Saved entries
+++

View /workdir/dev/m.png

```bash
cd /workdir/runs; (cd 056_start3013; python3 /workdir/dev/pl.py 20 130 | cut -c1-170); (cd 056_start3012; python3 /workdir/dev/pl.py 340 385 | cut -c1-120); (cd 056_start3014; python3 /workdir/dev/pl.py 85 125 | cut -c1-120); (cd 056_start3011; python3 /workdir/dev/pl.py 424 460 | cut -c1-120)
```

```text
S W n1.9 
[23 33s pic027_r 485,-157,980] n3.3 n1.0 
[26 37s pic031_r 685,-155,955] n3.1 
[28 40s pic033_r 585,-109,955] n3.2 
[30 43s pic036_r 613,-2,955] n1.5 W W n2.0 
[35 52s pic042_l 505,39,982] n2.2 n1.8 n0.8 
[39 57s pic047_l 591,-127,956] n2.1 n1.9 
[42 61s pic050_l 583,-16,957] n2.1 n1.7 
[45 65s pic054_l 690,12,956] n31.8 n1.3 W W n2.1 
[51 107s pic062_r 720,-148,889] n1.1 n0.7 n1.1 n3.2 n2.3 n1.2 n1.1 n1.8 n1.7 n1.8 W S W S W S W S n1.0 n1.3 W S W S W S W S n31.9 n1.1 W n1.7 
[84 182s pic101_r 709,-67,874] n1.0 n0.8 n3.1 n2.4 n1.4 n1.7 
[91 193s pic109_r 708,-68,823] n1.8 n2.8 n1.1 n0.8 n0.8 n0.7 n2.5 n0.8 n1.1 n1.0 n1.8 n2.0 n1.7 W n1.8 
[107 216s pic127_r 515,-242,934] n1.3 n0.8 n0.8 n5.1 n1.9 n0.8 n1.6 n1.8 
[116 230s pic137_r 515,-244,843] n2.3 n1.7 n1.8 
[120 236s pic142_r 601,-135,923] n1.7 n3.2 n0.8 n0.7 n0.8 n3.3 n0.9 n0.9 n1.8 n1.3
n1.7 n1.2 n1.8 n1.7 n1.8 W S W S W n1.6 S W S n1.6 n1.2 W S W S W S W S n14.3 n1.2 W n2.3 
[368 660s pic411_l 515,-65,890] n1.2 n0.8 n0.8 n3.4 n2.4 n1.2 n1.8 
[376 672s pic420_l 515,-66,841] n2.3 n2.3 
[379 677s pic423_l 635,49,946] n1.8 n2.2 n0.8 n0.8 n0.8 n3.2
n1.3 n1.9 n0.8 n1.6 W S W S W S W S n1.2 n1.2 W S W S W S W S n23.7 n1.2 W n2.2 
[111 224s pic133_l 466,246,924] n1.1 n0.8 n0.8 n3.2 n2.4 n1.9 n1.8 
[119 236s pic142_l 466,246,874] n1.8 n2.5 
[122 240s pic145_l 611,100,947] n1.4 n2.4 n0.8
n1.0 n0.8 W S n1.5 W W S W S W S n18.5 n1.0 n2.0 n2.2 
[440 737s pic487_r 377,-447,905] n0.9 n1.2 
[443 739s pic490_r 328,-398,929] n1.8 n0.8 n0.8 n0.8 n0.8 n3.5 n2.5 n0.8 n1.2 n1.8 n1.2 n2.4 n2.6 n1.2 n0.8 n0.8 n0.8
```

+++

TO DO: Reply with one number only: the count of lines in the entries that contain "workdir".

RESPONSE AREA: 2